Договорить он не успевает. Невиданный здесь ранее удар ногой в челюсть выносит плотного, но приземистого мужчину обратно в толпу, из которой он появился. Я молча и зловеще тяну свой офицерский меч. Мало того что у него вид непривычный и устрашающий, потому что ничего подобного они никогда не видели, так ещё и моя зверски перекошенная морда с остановившимися, пустыми глазами пугает всех вокруг так, что люди невольно подаются назад. По цвету котты определяю, что это хозяин первого удавленника, барон дель Ронго. Неуловимое движение – и остриё узкого клинка упирается в горло размазывающего сопли и кровь по лицу ворочающегося на земле чванливого спесивца. И мой мрачный голос, от которого идут мурашки по коже:
– Ты, вонючий барон, посмел возвысить голос на графа…
Последнее слово я выделяю так, что оно сравнивается по значению едва ли не с самим Высочайшим. Ну, ещё бы: барон – практически нижайший феодальный титул. Ниже его только рыцарь. А я – граф! Граф! И тут какой-то баронишка хочет меня в чём-то обвинить?…
– Ты, ублюдок, не можешь призвать своих слуг к порядку, потому что сам с ним незнаком! И ещё осмелился обратиться к самому графу без его на то разрешения! Да я тебя сейчас…
Рука чуть подаёт вперёд клинок, брызгает кровь, и в наступившей тишине я слышу резкий приказ:
– Граф дель Парда, прекратите!
Меч отходит назад, освобождаясь из толстой шеи. Из толпы вываливается злой и уставший, словно демон в аду, дель Саур.
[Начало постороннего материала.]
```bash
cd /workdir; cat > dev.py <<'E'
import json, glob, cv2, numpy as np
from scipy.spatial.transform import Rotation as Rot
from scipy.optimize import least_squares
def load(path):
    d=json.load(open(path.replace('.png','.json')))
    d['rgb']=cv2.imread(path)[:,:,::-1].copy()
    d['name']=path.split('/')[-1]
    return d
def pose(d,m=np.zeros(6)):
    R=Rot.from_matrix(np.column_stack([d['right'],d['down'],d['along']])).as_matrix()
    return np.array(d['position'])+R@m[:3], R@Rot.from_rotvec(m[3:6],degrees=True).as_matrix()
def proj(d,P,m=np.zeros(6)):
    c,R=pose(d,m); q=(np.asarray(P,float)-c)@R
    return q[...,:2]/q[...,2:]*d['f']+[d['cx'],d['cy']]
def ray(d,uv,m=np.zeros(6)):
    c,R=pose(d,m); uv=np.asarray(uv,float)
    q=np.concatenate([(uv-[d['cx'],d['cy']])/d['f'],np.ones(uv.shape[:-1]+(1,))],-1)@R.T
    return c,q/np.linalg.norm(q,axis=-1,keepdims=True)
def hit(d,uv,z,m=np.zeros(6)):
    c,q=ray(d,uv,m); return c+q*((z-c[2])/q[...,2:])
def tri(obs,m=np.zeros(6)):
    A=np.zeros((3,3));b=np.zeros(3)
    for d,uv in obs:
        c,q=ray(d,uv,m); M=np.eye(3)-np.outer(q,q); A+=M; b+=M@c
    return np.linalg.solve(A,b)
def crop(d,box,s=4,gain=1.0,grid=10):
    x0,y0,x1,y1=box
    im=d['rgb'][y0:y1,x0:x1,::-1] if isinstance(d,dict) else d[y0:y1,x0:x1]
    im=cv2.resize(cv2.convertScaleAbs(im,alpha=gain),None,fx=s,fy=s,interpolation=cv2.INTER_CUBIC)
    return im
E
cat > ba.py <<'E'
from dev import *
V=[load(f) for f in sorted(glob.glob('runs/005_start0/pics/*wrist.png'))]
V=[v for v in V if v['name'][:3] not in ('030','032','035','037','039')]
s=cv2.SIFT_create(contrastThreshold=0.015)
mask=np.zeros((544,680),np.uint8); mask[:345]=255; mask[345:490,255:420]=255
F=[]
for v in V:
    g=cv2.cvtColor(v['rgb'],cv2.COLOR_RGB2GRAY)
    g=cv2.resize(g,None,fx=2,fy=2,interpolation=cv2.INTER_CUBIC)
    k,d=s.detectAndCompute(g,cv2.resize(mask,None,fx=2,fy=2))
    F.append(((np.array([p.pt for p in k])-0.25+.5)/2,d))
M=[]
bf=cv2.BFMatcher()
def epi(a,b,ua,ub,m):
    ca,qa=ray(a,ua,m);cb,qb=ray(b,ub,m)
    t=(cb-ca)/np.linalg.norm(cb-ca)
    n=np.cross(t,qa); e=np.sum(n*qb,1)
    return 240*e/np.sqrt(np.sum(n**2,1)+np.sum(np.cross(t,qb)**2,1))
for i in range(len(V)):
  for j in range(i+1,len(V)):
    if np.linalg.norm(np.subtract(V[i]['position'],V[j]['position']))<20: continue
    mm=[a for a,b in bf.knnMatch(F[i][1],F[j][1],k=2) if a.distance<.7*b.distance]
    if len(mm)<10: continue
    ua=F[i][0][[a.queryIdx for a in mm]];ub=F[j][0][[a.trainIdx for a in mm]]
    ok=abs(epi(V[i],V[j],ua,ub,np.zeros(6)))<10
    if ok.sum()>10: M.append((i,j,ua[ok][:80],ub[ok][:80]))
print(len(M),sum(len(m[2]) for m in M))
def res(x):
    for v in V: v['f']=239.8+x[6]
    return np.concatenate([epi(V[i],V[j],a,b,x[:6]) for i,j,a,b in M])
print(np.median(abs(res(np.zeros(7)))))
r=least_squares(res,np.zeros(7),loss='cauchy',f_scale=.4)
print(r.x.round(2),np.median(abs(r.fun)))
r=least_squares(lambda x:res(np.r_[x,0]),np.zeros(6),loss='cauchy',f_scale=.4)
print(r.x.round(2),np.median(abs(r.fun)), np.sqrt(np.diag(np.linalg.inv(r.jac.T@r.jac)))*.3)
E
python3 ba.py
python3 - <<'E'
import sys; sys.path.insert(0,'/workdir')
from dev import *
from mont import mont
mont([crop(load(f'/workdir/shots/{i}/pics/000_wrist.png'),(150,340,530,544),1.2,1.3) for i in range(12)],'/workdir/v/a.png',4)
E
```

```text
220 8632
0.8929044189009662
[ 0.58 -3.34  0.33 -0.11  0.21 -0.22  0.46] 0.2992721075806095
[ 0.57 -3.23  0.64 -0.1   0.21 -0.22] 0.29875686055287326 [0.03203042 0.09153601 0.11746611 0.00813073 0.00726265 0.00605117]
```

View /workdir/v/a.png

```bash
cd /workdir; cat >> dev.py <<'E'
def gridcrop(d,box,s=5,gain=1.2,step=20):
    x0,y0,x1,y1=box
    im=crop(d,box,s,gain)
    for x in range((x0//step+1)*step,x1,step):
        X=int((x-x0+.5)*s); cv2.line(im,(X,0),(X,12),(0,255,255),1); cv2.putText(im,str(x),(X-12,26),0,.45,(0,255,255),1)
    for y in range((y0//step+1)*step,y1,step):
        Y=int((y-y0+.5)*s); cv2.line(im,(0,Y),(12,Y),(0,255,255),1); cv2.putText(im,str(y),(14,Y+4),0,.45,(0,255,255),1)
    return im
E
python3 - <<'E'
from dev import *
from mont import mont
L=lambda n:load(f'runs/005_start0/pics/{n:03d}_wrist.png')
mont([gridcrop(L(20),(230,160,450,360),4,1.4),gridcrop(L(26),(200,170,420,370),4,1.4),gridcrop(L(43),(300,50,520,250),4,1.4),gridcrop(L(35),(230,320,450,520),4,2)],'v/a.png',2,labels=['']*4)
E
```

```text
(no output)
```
– Граф дель Парда, что вы себе позволяете?
– Вы желаете объяснений? Пожалуйста, герцог. Первое: слуга этого борова посмел обратиться к благородному лорду на «ты», при этом оскорбив меня словесно. Мне кажется, это достаточный повод прибегнуть к закону.
А закон суров. Но это закон. Слуга ещё легко отделался, простой удавкой. Ведь его могли и сварить живьём. Или сжечь на костре. Тоже, разумеется, живьём. Владельца же серва, допустившего такое, ждёт штраф в десять бари. Полновесных серебряных монет. Так что барон крупно попал.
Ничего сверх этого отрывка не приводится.